In oral remarks made during the hearing, Justice Samir Dave said that it was very difficult for the Court to pronounce an order allowing the girl to “kill the baby” unless there were serious problems ailing her or the foetus. Justice Dave further said: “Normally, a pregnancy in first-time intercourse and a girl not disclosing for seven months, that story is very… The boy is 23 (years old) and the foetus is more than seven months… If the foetus remains alive (following medical termination) what will you do? Who will take care?… I cannot permit you to kill the baby. No one can… If any serious ailment in the foetus or the girl, the court can certainly consider. If both are normal, it would be very difficult for the court to pass such a type of order….”
The case revolves around a girl approaching 17 years and was filed through her father. The judgment is expected on August 16 and has already created unease amongst activists.
The Court has instructed the medical superintendent of Rajkot Civil Hospital to conduct an urgent medical examination of the girl, including an ossification test, to assess her health condition. The controversy started when the petitioner’s advocate clarified that the main concern was with the girl’s age and the potential challenges that were associated with underage pregnancy.
The advocate further argued: “Had she been 20 to 20-plus, it would have been a different scenario.” Justice Dave replied: “Ask your mother or great-grandmother… 14-15 years is the maximum age… By 17 years, they would have already had their first child. And girls are more mature than boys… 4-5 months here or there to 18 years doesn’t matter. You haven’t read it, but do read Manusmriti.”
These remarks left many shocked. While courts have allowed termination of pregnancy of minor rape victims, they often face a long ordeal to get the “unwanted pregnancy” terminated. The victims, as per law, have to first approach doctors and hospitals and following their refusal are then constrained to move courts for relief. While the Medical Termination of Pregnancy Act (MTP Act) allows abortions until 20 weeks (24 weeks in certain cases as per the latest amendment), rape victims continue to file petitions seeking termination of their pregnancy as doctors refuse to allow abortion. This, even after the Ministry of Health and Family Welfare has passed guidelines and protocols for medico-legal care of victims of sexual violence. These mandate doctors to provide immediate treatment for them, including emergency contraception and abortion. The reality, however, is far different and rape survivors who become pregnant face many barriers in accessing abortion services and have to move to courts. There too, they may or may not get the desired relief. In cases where relief is not given, such survivors become bitter and face a bleak future ahead.
Records show that between 2016 and 2019, 40 petitions seeking termination of pregnancies under 20 weeks were filed in different courts after doctors refused to perform the abortion. Most of the petitions were filed by rape victims.
The Supreme Court has already said: “State must ensure reproduction and safe sex is disseminated to all segments of the public to avoid unwanted pregnancies. The impact of continuing unwanted pregnancy on a woman has to take into account the social realities.” In the light of this stricture from the top court, the remark of the Gujarat High Court judge is shocking.
Typically, in such cases, constitutional courts that possess broader authority and have the ability to allow the termination of pregnancy beyond the standard 24-week limit, may grant termination after advice from a medical board. The board assesses whether the foetus is experiencing any disabilities and determines whether it would be medically safe to abort.
Taking the assessment into consideration, the constitutional court may permit abortion keeping in mind the newly added Section 3(2)(b) of The Medical Termination of Pregnancy Act 2021, which states: “Subject to the provisions of sub-section (4), a pregnancy may be terminated by a registered medical practitioner –
“(b) where the length of the pregnancy exceeds twenty weeks but does not exceed twenty-four weeks in case of such category of woman as may be prescribed by rules made under this Act, if not less than two registered medical practitioners are, of the opinion formed in good faith, that—
“(i) the continuance of the pregnancy would involve a risk to the life of the pregnant woman or of grave injury to her physical or mental health; or
“(ii) there is a substantial risk that if the child were born, it would suffer from any serious physical or mental abnormality.
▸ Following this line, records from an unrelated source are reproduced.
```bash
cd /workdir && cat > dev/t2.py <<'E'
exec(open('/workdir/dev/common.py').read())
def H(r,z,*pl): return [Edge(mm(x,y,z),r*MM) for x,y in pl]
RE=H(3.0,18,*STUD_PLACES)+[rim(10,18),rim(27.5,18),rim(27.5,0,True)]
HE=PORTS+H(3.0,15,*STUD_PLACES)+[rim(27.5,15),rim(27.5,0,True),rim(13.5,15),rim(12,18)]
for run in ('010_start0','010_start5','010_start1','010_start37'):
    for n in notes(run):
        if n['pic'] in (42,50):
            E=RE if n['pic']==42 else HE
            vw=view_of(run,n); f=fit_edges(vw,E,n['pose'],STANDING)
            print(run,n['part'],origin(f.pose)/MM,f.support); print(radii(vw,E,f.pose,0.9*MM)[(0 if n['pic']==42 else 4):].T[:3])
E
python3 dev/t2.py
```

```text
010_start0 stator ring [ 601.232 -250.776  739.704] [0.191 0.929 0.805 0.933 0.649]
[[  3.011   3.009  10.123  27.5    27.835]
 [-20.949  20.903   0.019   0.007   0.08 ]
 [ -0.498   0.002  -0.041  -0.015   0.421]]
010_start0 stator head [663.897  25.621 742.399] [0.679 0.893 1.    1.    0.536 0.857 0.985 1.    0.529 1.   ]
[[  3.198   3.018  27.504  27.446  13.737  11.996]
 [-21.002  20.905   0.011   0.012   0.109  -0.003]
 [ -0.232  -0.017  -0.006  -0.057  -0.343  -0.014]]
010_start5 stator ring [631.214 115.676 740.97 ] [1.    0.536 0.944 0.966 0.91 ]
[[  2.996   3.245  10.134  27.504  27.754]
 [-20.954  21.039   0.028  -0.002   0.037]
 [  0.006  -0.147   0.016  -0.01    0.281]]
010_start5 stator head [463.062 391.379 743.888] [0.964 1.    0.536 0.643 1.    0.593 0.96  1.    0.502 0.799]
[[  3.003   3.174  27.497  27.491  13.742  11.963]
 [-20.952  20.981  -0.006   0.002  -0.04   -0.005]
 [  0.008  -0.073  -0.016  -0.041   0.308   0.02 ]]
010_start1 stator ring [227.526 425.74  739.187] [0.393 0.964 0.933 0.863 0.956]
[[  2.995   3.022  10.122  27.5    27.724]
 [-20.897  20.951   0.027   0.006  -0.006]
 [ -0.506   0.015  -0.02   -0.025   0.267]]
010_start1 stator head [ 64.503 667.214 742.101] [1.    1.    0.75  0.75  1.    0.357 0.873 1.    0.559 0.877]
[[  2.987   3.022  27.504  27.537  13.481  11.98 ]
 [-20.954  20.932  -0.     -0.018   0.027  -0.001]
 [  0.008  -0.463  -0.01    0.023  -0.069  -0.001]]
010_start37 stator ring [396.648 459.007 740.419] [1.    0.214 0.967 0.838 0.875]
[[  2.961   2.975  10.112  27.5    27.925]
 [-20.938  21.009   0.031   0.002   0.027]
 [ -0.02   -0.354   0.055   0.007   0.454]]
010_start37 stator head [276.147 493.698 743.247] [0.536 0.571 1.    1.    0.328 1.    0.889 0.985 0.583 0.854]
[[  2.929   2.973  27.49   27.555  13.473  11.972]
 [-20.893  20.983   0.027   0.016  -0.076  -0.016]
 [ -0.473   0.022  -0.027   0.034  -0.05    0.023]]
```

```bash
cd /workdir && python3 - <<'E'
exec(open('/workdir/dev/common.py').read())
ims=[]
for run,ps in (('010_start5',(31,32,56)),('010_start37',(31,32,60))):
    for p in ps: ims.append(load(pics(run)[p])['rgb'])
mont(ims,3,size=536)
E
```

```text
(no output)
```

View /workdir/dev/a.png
“Explanation 2.—For the purposes of clauses (a) and (b), where any pregnancy is alleged by the pregnant woman to have been caused by rape, the anguish caused by the pregnancy shall be presumed to constitute a grave injury to the mental health of the pregnant woman.”
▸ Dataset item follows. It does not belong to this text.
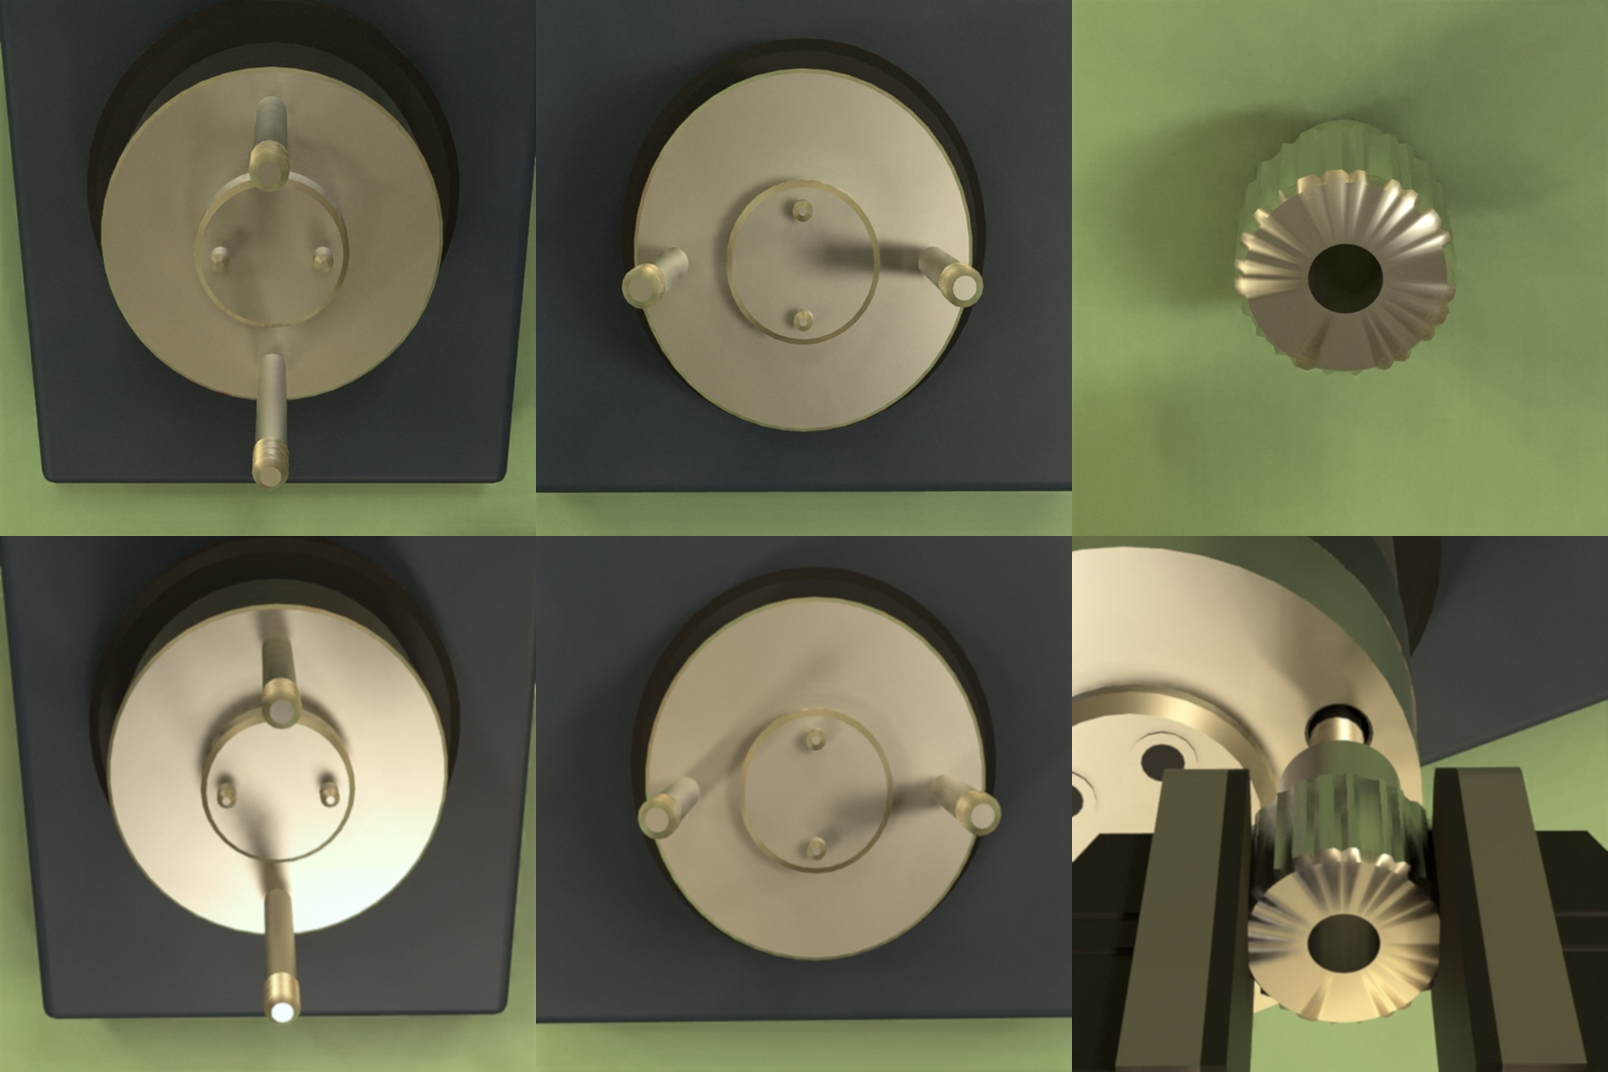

Fundamental rights and constitutional morality are given precedence over religious morality in the country. There is no doubt that the Manusmriti cannot be used to interpret rights, and more importantly, the constitutional rights of women in India.
Manusmriti says of a woman: “The father guards her during virginity, the husband guards her in youth, the sons guard her in old age; the woman is never fit for independence.” Applying this in today’s day and age is not only baffling, but a direct affront to Article 14 of the Constitution that grants equality between men and women.
Chief Justice DY Chandrachud in the Sabarimala case said: “Reading Dr Ambedkar compels us to look at the other side of independence. Besides the struggle for independence from British rule, there was another struggle that was going on since centuries and which still continues. That struggle has been for social emancipation. It has been the struggle for the replacement of an unequal social order, it has been a fight for undoing historical injustices and for righting fundamental wrongs with fundamental rights. The Constitution of India is the end product of both these struggles.”
In the light of all these judgments, it is unreasonable to force a woman to carry a pregnancy, especially one that has been the result of rape. Worse, to refer to Manusmriti as a source of rights of women is not only an affront to the Constitution, but all those who have attempted to bring equality between men and women.
In fact, it would not be wrong to suggest that the Constitution with its forward thinking is a feminist document. The chief justice himself has said that one should incorporate “the feminist thinking in the way you deal with law….” The Gujarat judge’s remarks while imparting justice seem to take the country back by a few decades.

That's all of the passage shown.